Pre-Chicana Movement Leaders

A significant key figure before the Chicana movement of the 1960s and 1970s was Josefina Fierro. She was a key leader in the LA Mexican community and, in 1939, was the national secretary in the first ever national Latino civil rights organization (Cervantes). She stated that Latina women faced many problems that ran deep such as discrimination in jobs, migratory problems, and schooling (Ruiz 97). Luisa Moreno also played an important role in the 1940s, especially in the 1940 conference of the American Committee for the Protection of the Foreign Born (ACPFB), she used the metaphor "Caravan of Sorrow" to present the lives of Mexican migrant workers (Ruiz 97). Both feminists acted as founding leaders to future generations of Chicana feminism.

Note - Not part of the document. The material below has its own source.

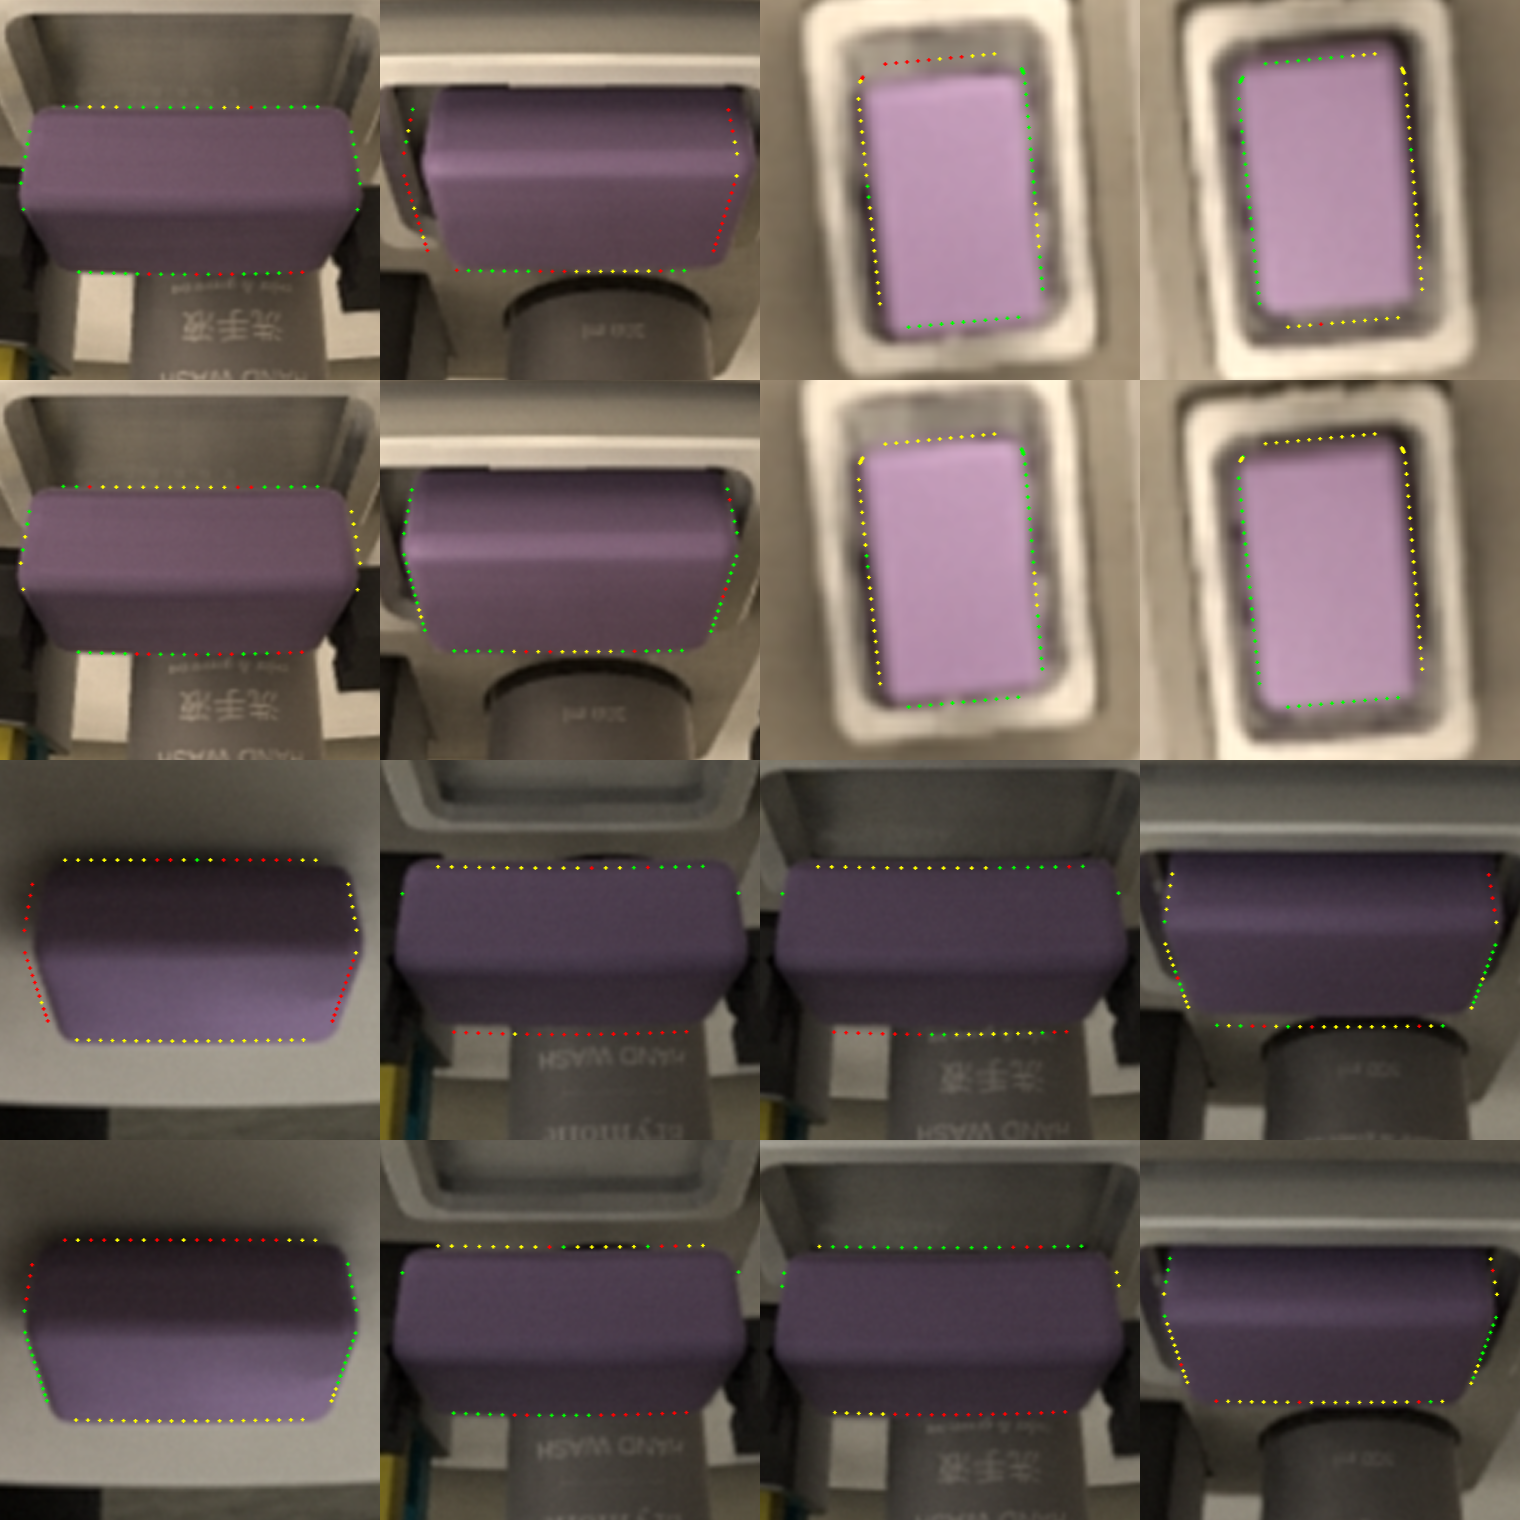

In “From Out of the Shadows: Mexican Women in Twentieth-Century America,” Vicki Ruiz quotes a portion of Luisa Moreno’s presentation at the 1940 conference,

Long before The Grapes of Wrath had ripened in California's vineyards a people lived on highways, under trees or tents, in shacks or railroad sections, picking crops—cottons, fruits, vegetables, cultivating sugar beets, building railroads and dams, making barren land fertile for new crops and greater riches.

These people are not aliens. They have contributed their endurance, sacrifices, youth and labor to the Southwest. Indirectly, they have paid more taxes than all the stockholders of California's industrialized agriculture, the sugar companies and the large cotton interests, that operate or have operated with the labor of Mexican workers (Ruiz 97).